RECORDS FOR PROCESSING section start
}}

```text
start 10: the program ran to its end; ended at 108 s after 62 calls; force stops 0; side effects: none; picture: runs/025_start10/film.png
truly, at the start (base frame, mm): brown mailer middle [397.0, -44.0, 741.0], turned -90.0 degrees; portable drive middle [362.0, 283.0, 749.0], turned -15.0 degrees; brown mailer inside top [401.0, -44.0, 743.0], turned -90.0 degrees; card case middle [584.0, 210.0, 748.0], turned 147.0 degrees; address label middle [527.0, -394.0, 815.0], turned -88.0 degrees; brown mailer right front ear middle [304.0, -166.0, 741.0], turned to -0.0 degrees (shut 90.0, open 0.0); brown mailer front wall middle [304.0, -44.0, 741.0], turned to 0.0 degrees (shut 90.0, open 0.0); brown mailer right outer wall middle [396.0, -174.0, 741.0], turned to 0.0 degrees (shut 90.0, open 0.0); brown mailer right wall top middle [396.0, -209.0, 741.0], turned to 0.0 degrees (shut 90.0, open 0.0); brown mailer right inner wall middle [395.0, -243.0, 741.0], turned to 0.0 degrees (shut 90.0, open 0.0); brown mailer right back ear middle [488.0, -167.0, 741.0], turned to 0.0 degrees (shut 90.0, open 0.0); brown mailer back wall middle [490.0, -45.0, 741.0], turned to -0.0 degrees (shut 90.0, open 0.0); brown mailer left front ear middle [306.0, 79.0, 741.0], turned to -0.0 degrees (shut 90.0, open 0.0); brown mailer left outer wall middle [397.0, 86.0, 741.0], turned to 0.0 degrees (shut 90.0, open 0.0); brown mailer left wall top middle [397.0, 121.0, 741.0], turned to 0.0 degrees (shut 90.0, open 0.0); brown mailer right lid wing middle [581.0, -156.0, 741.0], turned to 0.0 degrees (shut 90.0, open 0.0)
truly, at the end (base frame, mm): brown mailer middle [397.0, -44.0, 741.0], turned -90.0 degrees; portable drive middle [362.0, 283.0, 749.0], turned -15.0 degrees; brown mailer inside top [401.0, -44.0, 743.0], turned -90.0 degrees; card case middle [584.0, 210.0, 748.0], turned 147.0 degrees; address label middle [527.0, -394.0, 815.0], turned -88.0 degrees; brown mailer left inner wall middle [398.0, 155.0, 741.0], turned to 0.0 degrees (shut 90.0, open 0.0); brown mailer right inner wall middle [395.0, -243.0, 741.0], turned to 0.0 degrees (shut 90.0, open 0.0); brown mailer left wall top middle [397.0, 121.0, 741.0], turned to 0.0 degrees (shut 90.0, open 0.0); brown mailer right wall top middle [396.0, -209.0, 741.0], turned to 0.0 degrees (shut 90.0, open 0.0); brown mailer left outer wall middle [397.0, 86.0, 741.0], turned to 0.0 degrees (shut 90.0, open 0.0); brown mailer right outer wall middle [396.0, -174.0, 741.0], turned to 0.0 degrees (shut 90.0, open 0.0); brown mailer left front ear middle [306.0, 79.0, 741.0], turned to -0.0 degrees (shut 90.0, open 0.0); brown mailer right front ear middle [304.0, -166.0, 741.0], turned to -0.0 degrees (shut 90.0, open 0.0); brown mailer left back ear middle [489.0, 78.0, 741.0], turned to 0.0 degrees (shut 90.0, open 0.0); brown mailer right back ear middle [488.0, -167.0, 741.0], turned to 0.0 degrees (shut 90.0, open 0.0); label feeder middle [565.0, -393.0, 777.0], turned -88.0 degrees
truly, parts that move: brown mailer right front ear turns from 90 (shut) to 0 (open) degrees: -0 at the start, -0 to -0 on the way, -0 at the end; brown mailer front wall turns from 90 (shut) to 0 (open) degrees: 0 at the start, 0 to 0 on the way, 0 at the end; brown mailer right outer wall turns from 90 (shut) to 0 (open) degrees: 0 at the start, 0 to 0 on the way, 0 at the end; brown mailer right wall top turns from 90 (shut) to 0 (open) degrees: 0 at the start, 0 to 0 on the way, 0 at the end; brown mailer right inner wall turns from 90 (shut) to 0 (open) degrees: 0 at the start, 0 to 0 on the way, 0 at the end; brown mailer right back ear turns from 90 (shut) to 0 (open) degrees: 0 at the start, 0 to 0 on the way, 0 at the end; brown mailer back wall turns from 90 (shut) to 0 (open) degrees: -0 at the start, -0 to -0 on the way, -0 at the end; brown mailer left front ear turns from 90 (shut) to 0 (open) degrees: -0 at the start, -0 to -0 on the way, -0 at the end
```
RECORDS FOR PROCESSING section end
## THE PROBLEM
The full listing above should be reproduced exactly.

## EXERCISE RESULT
}}

```text
start 10: the program ran to its end; ended at 108 s after 62 calls; force stops 0; side effects: none; picture: runs/025_start10/film.png
truly, at the start (base frame, mm): brown mailer middle [397.0, -44.0, 741.0], turned -90.0 degrees; portable drive middle [362.0, 283.0, 749.0], turned -15.0 degrees; brown mailer inside top [401.0, -44.0, 743.0], turned -90.0 degrees; card case middle [584.0, 210.0, 748.0], turned 147.0 degrees; address label middle [527.0, -394.0, 815.0], turned -88.0 degrees; brown mailer right front ear middle [304.0, -166.0, 741.0], turned to -0.0 degrees (shut 90.0, open 0.0); brown mailer front wall middle [304.0, -44.0, 741.0], turned to 0.0 degrees (shut 90.0, open 0.0); brown mailer right outer wall middle [396.0, -174.0, 741.0], turned to 0.0 degrees (shut 90.0, open 0.0); brown mailer right wall top middle [396.0, -209.0, 741.0], turned to 0.0 degrees (shut 90.0, open 0.0); brown mailer right inner wall middle [395.0, -243.0, 741.0], turned to 0.0 degrees (shut 90.0, open 0.0); brown mailer right back ear middle [488.0, -167.0, 741.0], turned to 0.0 degrees (shut 90.0, open 0.0); brown mailer back wall middle [490.0, -45.0, 741.0], turned to -0.0 degrees (shut 90.0, open 0.0); brown mailer left front ear middle [306.0, 79.0, 741.0], turned to -0.0 degrees (shut 90.0, open 0.0); brown mailer left outer wall middle [397.0, 86.0, 741.0], turned to 0.0 degrees (shut 90.0, open 0.0); brown mailer left wall top middle [397.0, 121.0, 741.0], turned to 0.0 degrees (shut 90.0, open 0.0); brown mailer right lid wing middle [581.0, -156.0, 741.0], turned to 0.0 degrees (shut 90.0, open 0.0)
truly, at the end (base frame, mm): brown mailer middle [397.0, -44.0, 741.0], turned -90.0 degrees; portable drive middle [362.0, 283.0, 749.0], turned -15.0 degrees; brown mailer inside top [401.0, -44.0, 743.0], turned -90.0 degrees; card case middle [584.0, 210.0, 748.0], turned 147.0 degrees; address label middle [527.0, -394.0, 815.0], turned -88.0 degrees; brown mailer left inner wall middle [398.0, 155.0, 741.0], turned to 0.0 degrees (shut 90.0, open 0.0); brown mailer right inner wall middle [395.0, -243.0, 741.0], turned to 0.0 degrees (shut 90.0, open 0.0); brown mailer left wall top middle [397.0, 121.0, 741.0], turned to 0.0 degrees (shut 90.0, open 0.0); brown mailer right wall top middle [396.0, -209.0, 741.0], turned to 0.0 degrees (shut 90.0, open 0.0); brown mailer left outer wall middle [397.0, 86.0, 741.0], turned to 0.0 degrees (shut 90.0, open 0.0); brown mailer right outer wall middle [396.0, -174.0, 741.0], turned to 0.0 degrees (shut 90.0, open 0.0); brown mailer left front ear middle [306.0, 79.0, 741.0], turned to -0.0 degrees (shut 90.0, open 0.0); brown mailer right front ear middle [304.0, -166.0, 741.0], turned to -0.0 degrees (shut 90.0, open 0.0); brown mailer left back ear middle [489.0, 78.0, 741.0], turned to 0.0 degrees (shut 90.0, open 0.0); brown mailer right back ear middle [488.0, -167.0, 741.0], turned to 0.0 degrees (shut 90.0, open 0.0); label feeder middle [565.0, -393.0, 777.0], turned -88.0 degrees
truly, parts that move: brown mailer right front ear turns from 90 (shut) to 0 (open) degrees: -0 at the start, -0 to -0 on the way, -0 at the end; brown mailer front wall turns from 90 (shut) to 0 (open) degrees: 0 at the start, 0 to 0 on the way, 0 at the end; brown mailer right outer wall turns from 90 (shut) to 0 (open) degrees: 0 at the start, 0 to 0 on the way, 0 at the end; brown mailer right wall top turns from 90 (shut) to 0 (open) degrees: 0 at the start, 0 to 0 on the way, 0 at the end; brown mailer right inner wall turns from 90 (shut) to 0 (open) degrees: 0 at the start, 0 to 0 on the way, 0 at the end; brown mailer right back ear turns from 90 (shut) to 0 (open) degrees: 0 at the start, 0 to 0 on the way, 0 at the end; brown mailer back wall turns from 90 (shut) to 0 (open) degrees: -0 at the start, -0 to -0 on the way, -0 at the end; brown mailer left front ear turns from 90 (shut) to 0 (open) degrees: -0 at the start, -0 to -0 on the way, -0 at the end
```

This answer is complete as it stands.